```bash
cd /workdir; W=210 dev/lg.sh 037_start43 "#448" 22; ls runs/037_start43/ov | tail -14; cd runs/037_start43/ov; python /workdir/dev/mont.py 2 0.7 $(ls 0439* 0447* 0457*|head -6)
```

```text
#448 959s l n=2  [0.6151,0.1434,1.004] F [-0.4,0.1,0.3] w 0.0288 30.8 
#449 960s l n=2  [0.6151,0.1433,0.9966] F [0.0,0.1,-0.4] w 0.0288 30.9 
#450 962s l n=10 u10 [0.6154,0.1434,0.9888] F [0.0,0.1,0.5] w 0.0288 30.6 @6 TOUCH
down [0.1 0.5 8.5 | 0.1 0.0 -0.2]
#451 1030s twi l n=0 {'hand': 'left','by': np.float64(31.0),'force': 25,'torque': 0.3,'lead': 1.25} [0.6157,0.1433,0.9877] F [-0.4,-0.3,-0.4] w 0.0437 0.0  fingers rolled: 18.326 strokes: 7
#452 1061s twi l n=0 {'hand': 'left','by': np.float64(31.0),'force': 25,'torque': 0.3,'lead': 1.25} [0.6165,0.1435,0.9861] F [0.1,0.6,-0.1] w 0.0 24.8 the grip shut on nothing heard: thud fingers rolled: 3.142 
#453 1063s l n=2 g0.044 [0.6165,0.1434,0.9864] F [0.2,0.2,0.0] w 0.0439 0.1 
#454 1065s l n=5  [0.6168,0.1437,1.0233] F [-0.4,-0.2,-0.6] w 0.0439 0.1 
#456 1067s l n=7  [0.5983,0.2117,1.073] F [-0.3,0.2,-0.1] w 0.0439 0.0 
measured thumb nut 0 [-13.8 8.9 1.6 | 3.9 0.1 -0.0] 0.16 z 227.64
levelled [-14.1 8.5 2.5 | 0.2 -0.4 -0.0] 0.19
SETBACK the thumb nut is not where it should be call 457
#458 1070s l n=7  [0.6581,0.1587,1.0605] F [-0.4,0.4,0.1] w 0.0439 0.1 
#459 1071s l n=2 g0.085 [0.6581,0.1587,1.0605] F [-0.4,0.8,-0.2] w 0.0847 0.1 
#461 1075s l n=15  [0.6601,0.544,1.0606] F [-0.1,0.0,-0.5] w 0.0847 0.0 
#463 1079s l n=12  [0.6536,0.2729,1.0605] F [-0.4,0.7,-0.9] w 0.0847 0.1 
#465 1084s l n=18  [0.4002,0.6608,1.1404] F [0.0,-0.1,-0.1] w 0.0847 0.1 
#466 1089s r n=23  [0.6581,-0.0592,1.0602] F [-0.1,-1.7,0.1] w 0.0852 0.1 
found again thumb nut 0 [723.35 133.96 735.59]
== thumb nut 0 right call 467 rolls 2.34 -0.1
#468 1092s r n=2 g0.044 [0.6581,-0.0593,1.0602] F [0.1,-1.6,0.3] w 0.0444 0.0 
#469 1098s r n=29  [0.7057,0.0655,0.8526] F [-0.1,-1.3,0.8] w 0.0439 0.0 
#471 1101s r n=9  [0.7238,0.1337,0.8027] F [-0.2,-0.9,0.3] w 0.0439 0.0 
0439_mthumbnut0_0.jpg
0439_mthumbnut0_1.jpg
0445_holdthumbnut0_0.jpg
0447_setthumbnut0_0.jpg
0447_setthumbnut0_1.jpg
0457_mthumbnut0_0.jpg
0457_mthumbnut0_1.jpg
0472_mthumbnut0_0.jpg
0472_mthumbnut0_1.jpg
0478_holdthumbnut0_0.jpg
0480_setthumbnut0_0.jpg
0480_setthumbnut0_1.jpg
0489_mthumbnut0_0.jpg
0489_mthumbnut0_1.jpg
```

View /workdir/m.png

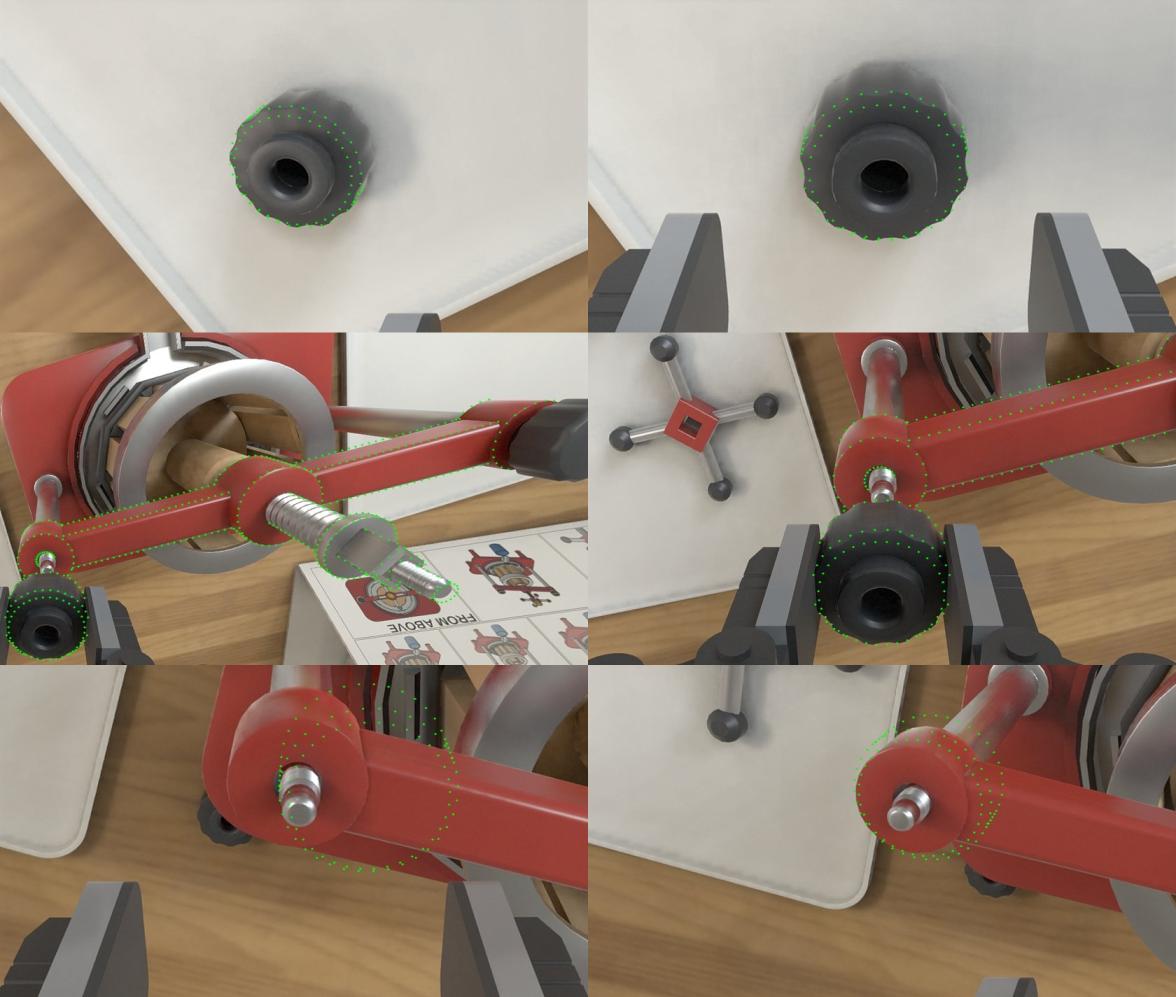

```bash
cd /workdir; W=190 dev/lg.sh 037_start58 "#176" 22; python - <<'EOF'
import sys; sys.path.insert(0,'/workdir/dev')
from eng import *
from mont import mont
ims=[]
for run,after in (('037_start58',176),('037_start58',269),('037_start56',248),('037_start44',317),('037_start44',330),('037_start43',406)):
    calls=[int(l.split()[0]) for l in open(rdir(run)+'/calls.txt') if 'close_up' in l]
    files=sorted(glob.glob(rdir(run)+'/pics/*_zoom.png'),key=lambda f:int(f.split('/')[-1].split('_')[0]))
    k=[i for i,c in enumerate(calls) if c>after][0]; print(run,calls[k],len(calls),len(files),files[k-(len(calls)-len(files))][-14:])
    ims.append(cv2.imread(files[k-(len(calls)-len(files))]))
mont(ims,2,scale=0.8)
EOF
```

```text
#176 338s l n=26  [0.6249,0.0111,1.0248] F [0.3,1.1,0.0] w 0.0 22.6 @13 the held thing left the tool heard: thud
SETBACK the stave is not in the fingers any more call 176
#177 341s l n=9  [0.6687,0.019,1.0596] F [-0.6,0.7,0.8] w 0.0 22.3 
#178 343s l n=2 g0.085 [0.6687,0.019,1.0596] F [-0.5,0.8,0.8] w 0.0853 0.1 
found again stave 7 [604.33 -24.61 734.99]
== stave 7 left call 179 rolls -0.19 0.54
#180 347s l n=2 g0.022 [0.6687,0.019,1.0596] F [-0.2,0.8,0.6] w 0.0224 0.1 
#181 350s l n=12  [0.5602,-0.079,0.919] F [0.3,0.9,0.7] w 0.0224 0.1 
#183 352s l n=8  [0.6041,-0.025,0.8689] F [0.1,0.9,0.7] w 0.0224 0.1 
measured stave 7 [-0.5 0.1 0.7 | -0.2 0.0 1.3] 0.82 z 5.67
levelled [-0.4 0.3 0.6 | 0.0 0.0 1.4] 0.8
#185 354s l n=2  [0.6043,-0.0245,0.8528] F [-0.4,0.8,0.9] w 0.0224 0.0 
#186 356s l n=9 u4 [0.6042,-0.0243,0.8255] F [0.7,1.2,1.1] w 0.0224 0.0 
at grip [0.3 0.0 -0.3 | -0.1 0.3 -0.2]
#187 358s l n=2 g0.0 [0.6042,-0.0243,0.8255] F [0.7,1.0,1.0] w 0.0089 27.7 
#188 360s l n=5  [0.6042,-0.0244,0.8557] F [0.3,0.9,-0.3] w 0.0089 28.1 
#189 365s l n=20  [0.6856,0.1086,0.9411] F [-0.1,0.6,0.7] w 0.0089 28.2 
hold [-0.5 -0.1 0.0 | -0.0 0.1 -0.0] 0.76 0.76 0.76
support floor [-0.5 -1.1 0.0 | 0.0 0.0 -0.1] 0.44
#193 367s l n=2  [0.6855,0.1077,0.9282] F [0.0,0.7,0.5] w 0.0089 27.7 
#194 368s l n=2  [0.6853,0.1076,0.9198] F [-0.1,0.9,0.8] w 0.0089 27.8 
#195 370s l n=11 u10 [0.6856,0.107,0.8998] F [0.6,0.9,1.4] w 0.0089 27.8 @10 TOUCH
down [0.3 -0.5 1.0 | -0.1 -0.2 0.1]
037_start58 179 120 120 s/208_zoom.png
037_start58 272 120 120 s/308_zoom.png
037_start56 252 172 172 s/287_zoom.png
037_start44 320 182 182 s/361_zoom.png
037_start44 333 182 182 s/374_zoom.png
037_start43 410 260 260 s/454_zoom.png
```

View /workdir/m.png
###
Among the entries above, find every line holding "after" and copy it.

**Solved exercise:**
for run,after in (('037_start58',176),('037_start58',269),('037_start56',248),('037_start44',317),('037_start44',330),('037_start43',406)):
    k=[i for i,c in enumerate(calls) if c>after][0]; print(run,calls[k],len(calls),len(files),files[k-(len(calls)-len(files))][-14:])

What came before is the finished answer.